"The Majestic" is a proud patriotic hymn to America, sung in a key that may make some viewers uncomfortable. At a time when our leaders are prepared to hold trials that bypass the American justice system, here is a film that unapologetically supports the Constitution and the Bill of Rights. It is set in the early 1950s, but the parallels with today are unmistakable and frightening.
Yet this is not a sober political picture. It's a sweet romantic comedy starring Jim Carrey, and it involves a case of mistaken identity and an attack of amnesia, those handy plot devices from time immemorial. It flies the flag in honor of our World War II heroes, and evokes nostalgic for small-town movie palaces and the people who run them. It makes us feel about as good as any movie made this year.
I imagine every single review of "The Majestic" will compare it to the works of Frank Capra, and that's as it should be. Frank Darabont has deliberately tried to make the kind of movie Capra made, about decent small-town folks standing up for traditional American values. In an age of Rambo patriotism, it is good to be reminded of Capra patriotism--to remember that America is not just about fighting and winning, but about defending our freedoms. If we defeat the enemy at the cost of our own principles, who has won? Darabont, the director of "The Shawshank Redemption" and "The Green Mile," works on big canvases with lots of characters we can sympathize with. Carrey (who has never been better or more likable) plays Peter Appleton, a shallow, ambitious Hollywood script writer who once, in college, attended a left-wing political meeting because he wanted to pick up a girl there. That wins him a place on the blacklist of the House Un-American Activities Committee, and he's subpoenaed to testify. No one believes he was a communist (which was not against the law in any case), but to keep his job he is required to kowtow to the committee and "name names"--read a list of other communists. Since he doesn't know any, the committee will helpfully supply it.
Depressed and confused (his starlet girlfriend has dropped him like a hot potato), Peter drives north along the coast. His car plunges off a bridge, and he's discovered the next morning with no memory of who he is or how he got there. A kindly dog-walker (James Whitmore) takes him into the nearby town, where he looks kind of familiar to everyone. Finally old Harry Trimble (Martin Landau), who ran the local movie theater, blurts it out: This is his son Luke, lost in the war, now returned from the dead after nine years.

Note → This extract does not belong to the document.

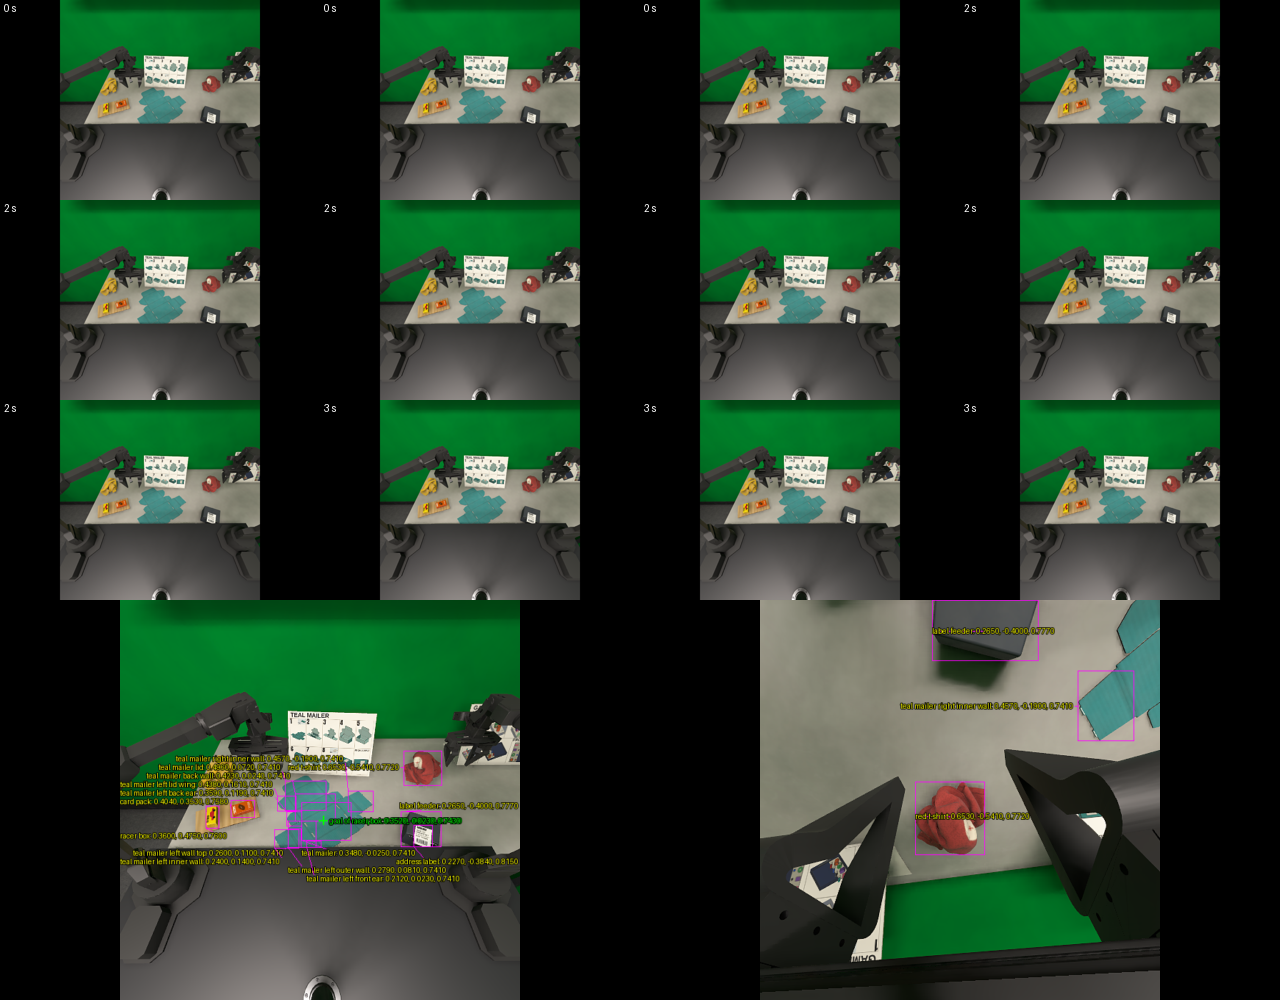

The town embraces Luke, and so does Adele Stanton (Laurie Holden), his onetime girlfriend. The town lost more than 60 of its young men in the war and has fallen into a depression. Somehow Luke's miraculous return inspires them to pick up the pieces and make a new start. Why, old Mr. Trimble even decides to reopen the Majestic Theater again.
The second act of the film involves Peter's gradual absorption in the identity of Luke. Darabont paints the town with a Capra palette: Everyone hangs out at the diner, there's a big band dance down at the Point, Luke and Adele walk home down shady streets just like James Stewart and Donna Reed. Some, including Adele, have their doubts that this could really be Luke, but keep them to themselves.
Without getting into plot details, let me point out one moment when the screenplay by Michael Sloane does something exactly right. We know, because such stories require it, that sooner or later Peter's true identity will be discovered. In a routine formula picture, there would be a scene where Adele feels betrayed because she was deceived, and a giant misunderstanding would open up, based on the ancient Idiot Plot device in which no one says what they should obviously say.
Not here. In one of the movie's crucial turning points, Peter tells Adele the truth before he has to. Her reaction is based on true feelings, not misunderstandings. The movie plays fair with its plot, and with us. It even has townspeople raise the obvious questions about where Luke spent the past decade, and whether he's built another life. So we're on solid ground for the third act, in which Peter goes back to Los Angeles and testifies before the House committee.
The scenes of his testimony evoke memories of Gary Cooper, Jimmy Stewart, Spencer Tracy and other Capra heroes standing up for traditional American beliefs ("That's the First Amendment, Mr. Chairman. It's what we're all about--if only we live up to it"). These scenes are also surprisingly funny (Peter defends himself against charges of subversion with the defense that he was feeling horny). Hal Holbrook is the committee chairman, Bob Balaban is the mean little inquisitor, and the committee evokes fears of communism as an excuse to shelve the Bill of Rights.
Darabont makes films long enough to sink into and move around in. "The Majestic" is not as long as "The Green Mile" (182 minutes), but at 143 minutes, it's about the same length as "Shawshank." It needs the time and uses it. It tells a full story with three acts, it introduces characters we get to know and care about, and it has something it passionately wants to say. When "The Majestic" went into production there could have been no hint of the tragedy of Sept. 11, but the movie is uncannily appropriate right now. It expresses a faith that our traditional freedoms and systems are strong enough to withstand any threat, and that to doubt it is--well, un-American.